# Can't understand this Bolzano-Weierstrass proof

• operationsres
In summary, the Bolzano-Weierstrass theorem states that every bounded sequence of real numbers has a convergent subsequence. The proof involves dividing the bounded sequence into two intervals and selecting the one with infinitely many terms. This assumption is based on the fact that sequences in real analysis are usually assumed to be infinite. The trivial case of a finite sequence is not considered, as it does not hold for the theorem.
operationsres
I can't understand the Bolzano-Weierstrass theorem's proof from here on page 2:
http://www.u.arizona.edu/~mwalker/econ519/Econ519LectureNotes/Bolzano-Weierstrass.pdf

I'll type out the proof and cease typing it at the part that I don't understand.

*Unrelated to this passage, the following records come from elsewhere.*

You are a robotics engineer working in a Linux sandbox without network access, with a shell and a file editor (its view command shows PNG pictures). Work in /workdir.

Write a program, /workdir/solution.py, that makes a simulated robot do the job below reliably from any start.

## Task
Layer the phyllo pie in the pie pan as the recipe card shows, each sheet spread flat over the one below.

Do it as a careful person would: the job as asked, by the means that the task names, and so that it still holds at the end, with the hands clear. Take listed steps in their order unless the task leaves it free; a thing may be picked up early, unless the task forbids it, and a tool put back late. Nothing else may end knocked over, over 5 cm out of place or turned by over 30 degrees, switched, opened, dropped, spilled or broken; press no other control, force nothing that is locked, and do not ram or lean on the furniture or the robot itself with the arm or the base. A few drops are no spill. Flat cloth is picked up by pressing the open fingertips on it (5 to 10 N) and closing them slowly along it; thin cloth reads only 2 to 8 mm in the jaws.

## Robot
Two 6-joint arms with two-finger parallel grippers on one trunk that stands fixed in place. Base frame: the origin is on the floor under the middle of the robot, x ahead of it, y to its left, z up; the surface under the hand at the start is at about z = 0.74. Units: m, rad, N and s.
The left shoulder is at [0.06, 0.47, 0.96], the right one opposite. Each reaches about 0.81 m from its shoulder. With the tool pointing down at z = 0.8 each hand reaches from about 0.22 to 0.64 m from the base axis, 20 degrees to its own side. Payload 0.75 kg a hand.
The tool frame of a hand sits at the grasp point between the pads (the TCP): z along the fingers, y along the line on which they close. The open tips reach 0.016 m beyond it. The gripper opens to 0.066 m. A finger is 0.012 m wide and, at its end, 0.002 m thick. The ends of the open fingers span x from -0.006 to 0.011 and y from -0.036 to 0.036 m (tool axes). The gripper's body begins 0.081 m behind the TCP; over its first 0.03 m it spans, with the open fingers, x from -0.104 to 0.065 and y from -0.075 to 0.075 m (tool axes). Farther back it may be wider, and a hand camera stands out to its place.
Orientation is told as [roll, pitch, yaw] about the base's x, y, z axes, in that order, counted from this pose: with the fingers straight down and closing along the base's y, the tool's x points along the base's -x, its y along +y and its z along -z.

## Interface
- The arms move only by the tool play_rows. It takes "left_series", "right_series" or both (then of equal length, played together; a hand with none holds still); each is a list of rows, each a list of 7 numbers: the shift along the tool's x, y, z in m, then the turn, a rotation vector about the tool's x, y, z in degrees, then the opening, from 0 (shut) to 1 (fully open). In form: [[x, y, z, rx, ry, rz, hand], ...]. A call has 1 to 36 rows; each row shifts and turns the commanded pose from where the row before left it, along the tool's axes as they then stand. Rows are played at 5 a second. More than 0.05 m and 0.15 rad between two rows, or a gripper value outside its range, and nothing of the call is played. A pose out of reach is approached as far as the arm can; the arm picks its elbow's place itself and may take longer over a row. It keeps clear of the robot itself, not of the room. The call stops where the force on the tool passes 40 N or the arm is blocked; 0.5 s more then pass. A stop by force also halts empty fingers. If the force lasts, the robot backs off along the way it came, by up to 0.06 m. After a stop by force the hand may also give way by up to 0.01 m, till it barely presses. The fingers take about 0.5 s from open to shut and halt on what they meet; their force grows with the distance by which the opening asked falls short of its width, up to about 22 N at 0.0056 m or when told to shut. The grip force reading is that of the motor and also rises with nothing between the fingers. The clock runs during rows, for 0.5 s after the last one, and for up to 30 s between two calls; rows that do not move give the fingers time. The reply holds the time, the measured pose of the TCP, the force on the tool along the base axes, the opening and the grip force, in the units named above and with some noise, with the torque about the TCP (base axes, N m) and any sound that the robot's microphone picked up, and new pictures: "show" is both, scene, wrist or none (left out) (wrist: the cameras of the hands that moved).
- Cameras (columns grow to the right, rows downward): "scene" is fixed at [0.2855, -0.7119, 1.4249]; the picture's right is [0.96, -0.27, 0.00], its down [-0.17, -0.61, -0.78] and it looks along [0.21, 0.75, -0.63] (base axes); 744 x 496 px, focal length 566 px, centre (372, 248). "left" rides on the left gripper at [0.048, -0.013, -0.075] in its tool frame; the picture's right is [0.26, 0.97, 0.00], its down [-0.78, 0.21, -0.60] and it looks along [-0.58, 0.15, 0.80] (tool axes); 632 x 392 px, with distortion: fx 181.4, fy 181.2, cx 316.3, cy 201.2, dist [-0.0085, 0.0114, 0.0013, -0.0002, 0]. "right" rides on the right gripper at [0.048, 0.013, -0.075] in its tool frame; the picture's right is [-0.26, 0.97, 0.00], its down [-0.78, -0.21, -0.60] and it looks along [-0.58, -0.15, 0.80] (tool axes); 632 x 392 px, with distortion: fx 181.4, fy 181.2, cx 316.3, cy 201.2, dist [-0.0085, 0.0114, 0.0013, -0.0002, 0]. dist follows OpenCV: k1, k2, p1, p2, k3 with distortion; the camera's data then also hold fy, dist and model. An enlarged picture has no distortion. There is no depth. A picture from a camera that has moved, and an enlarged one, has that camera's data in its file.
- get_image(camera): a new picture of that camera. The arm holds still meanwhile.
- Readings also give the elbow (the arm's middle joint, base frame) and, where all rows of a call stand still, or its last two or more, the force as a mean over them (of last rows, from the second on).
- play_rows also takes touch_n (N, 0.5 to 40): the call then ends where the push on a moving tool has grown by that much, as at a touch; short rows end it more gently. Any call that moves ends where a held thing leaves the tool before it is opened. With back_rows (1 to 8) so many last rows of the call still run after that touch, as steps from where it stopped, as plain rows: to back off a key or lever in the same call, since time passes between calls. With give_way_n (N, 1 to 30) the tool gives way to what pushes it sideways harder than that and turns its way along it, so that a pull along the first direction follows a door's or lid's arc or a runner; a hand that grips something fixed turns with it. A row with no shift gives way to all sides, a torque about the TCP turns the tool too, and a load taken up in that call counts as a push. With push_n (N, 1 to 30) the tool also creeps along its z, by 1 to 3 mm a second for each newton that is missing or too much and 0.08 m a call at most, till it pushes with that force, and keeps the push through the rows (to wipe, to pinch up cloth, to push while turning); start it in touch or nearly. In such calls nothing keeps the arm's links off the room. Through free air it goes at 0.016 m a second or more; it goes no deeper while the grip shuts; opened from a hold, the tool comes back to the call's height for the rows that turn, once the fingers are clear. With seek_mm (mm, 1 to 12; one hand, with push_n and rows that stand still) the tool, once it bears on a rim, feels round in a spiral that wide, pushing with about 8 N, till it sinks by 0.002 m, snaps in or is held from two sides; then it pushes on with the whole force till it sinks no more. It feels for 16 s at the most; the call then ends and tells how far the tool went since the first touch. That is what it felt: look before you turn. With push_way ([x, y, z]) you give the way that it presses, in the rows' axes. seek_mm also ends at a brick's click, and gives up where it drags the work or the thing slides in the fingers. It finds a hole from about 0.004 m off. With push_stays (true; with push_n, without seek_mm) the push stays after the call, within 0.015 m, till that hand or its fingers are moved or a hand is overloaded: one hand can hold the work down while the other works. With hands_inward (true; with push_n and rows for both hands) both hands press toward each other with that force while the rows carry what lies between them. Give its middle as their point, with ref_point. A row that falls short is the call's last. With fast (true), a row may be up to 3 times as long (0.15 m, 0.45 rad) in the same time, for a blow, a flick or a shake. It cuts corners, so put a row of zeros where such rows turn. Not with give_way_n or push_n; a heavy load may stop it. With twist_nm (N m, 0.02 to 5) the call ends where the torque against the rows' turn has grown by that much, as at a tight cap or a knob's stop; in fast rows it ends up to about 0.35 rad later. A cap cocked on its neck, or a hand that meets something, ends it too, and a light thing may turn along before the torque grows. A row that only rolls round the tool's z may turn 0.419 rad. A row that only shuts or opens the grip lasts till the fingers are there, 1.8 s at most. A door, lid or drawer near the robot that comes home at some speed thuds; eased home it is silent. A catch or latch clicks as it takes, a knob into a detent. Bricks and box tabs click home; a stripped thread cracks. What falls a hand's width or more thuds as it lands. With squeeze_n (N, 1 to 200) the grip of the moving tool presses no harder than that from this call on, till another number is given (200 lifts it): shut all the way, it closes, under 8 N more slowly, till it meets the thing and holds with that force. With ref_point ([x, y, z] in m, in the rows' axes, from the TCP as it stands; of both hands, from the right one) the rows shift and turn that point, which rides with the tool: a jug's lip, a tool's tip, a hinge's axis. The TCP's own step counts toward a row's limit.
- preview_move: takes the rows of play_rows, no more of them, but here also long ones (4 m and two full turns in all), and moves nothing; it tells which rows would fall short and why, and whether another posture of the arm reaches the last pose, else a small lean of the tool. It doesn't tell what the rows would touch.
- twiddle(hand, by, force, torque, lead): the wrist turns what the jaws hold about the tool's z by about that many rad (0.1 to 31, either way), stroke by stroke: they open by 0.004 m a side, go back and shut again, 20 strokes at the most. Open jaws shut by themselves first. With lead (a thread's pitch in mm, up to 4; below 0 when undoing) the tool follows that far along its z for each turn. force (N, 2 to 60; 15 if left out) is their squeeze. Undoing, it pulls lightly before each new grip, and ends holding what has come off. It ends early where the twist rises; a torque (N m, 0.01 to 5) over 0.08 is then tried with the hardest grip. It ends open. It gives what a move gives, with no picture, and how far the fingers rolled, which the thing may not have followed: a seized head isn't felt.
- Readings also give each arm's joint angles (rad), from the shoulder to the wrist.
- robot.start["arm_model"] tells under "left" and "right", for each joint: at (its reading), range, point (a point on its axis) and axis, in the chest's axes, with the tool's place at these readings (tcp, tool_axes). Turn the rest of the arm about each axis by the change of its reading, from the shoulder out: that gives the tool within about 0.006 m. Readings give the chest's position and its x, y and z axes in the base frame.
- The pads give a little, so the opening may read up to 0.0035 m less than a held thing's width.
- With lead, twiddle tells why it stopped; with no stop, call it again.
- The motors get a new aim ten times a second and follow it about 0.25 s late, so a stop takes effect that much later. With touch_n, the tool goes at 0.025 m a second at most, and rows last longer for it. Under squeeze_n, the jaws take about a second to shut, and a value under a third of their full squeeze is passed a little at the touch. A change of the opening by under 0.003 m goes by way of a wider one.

The Bolzano-Weierstrass Theorem: Every bounded sequence of real numbers has a
convergent subsequence.

Proof: Let $\{x_n\}$ be a bounded sequence and without loss of generality assume that every term of the sequence lies in the interval $[0,1]$. Divide $[0,1]$ into two intervals, $[0,0.5]$ and $[0.5,1]$. (Note: this is not a partition of $[0,1]$.) At least one of the halves
contains infinitely many terms of $\{x_n\}$, denote that interval by $I_1$, which has length 0.5,...My misunderstanding

The part that I don't understand is "At least one of the halves contains infinitely many terms of $\{x_n\}$" ... Why can't $\{x_n\}$ be $\{0.1,0.2\}$, in which case one of the intervals contains 2 terms and the other contains 0 terms (with neither containing infinitely many)? No where did they state that $\{x_n\}$ couldn't have finitely many terms..?

Ummm, they are probably assuming that x_n is finite. In real analysis, a sequence is usually assumed to be infinite unless stated otherwise.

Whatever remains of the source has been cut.